Seringkali tantangannya adalah ketika humas/PR mengundang media untuk peluncuran produk, konferensi pers, dan banyak kegiatan korporasi lain yang membutuhkan exposure, kita sebagai humas sudah barang tentu wajib mengemas acara dengan menjanjikan news value yang kuat, bila tidak, berat rasanya pewarta bisa hadir untuk menulis acara kita. News value adalah tantangan pertama dan masih banyak hal teknis lainnya.Â
Namun apa yang ingin diutarakan pada tulisan ini soal engagement antar manusia. Adalah tentang gaya komunikasi dan sikap seorang humas yang tidak seharusnya seperti robot.Â
Seperti contoh, Budi adalah seorang humas korporasi A, sedangkan Toni adalah pewarta dari media Z. Mereka berdua belum pernah bertemu bahkan berkenalan. Suatu ketika Budi harus mengundang rekan-rekan media dalam rangka konferensi pers perusahaannya, dengan berbekal database file excel dari senior humas di kantornya, Budi "ujug-ujug" mem-blast undangan media via WhatsApp kepada Toni yang belum kenal dengannya. Parahnya lagi, undangan dikirimkan pada satu hari sebelum presscon berlangsung.
Pada salah satu tulisan rekan di LinkedIn yang lama berprofesi sebagai jurnalis, artikel yang berjudul "The Death of Public Relations" sungguh menggerakan jemari untuk mengetuk artikel daring tersebut.
Benar adanya, isi artikel pun tak jauh berbeda dengan apa yang saya dengar dari teman-teman media. Poster undangan event straight to the point tanpa basa basi langsung mendarat melalui pesan singkat WhatsApp.Â
Yang lebih menohok dalam tulisan tersebut berbunyi "Saya serasa diundang oleh robot. Ya.. PR bot. Mungkin 20 tahun lagi gak perlu ada praktisi PR kalau cuma mengundang dengan mengirimkan E-Poster"
Jangan-jangan benar adanya, humas zaman now lupa dengan memanusiakan manusia dan sibuk dengan membuat konten, story telling, digital PR bahkan BIG DATA seperti apa yang dikemukakan dalam tulisan tersebut.
Asik terbuai dan sibuk membuat konten demi survive di era revolusi industri 4.0. Bagaimana tidak? Dari awal bangun tidur, sudah berapa ratus bahkan juta informasi yang lalu lalang di depan mata lewat smartphone kita?
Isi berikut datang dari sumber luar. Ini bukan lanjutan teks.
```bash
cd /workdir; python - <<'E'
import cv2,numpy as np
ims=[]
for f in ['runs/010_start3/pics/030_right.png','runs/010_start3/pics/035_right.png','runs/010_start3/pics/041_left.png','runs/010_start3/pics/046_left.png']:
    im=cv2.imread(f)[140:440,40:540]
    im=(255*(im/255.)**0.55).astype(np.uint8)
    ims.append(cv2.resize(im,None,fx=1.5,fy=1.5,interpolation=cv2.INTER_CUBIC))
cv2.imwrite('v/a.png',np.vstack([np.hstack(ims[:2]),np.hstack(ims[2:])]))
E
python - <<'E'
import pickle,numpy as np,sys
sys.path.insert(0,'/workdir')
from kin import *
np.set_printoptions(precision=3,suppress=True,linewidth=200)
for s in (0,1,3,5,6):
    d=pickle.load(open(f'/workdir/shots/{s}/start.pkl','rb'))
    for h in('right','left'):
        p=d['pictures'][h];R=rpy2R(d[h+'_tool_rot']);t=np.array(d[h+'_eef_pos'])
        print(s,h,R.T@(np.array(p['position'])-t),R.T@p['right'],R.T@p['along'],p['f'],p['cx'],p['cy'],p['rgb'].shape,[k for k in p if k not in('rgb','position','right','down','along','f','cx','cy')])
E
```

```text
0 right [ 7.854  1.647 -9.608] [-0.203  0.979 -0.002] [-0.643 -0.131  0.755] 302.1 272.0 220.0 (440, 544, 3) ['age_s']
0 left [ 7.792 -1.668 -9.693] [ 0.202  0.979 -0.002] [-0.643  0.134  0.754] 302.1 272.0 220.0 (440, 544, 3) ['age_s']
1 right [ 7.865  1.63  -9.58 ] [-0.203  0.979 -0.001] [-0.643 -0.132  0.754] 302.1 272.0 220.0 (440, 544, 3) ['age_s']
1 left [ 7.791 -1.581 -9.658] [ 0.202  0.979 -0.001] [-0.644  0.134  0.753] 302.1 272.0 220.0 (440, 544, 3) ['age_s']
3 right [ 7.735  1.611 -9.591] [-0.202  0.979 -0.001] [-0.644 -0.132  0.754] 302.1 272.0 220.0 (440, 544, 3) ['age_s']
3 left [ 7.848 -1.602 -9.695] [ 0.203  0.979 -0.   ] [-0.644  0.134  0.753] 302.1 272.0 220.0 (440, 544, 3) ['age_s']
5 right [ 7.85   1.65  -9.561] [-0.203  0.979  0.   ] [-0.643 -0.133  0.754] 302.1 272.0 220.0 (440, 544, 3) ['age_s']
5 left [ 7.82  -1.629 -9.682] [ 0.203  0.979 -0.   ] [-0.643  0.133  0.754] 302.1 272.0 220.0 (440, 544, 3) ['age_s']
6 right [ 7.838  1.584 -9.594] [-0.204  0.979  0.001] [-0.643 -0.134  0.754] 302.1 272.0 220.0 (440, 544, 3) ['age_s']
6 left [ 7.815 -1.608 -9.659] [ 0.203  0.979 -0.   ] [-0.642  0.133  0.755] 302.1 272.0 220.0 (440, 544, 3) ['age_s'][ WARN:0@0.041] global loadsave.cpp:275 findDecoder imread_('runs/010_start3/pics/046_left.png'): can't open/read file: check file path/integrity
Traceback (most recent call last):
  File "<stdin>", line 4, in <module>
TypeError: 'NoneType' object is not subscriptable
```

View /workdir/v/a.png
Humas pun dituntut beradaptasi untuk turut menjadi content creator melalui ragam medium digital. Akan tetapi seharusnya tidak sampai lupa dengan aspek "memanusiakan manusia". Jangan sampai humas berlaku seperti robot.
Pada tulisan singkat Ketua Umum PERHUMAS, Agung Laksamana menyampaikan bahwasanya humas tak bisa mengelak dari industri 4.0, justru humas saat ini harus turut bertransformasi mengikuti perkembangan zaman dengan sejuta kecanggihan teknologi.
Sejatinya, kecanggihan teknologi pada industri 4.0 ini seharusnya menjadi "pelicin" serta pendukung pekerjaan humas dengan tidak melupakan treatment humanis sesama manusia. Humas adalah manusia, tidak perlu takut bahkan kalah dengan teknologi, karena humas adalah kombinasi unik antara intuisi, nalar, empati, emosi, serta kreativitas yang tak terbatas. Apakah robot mempunyai kesempurnaan hal tersebut dengan teknologi AI nya?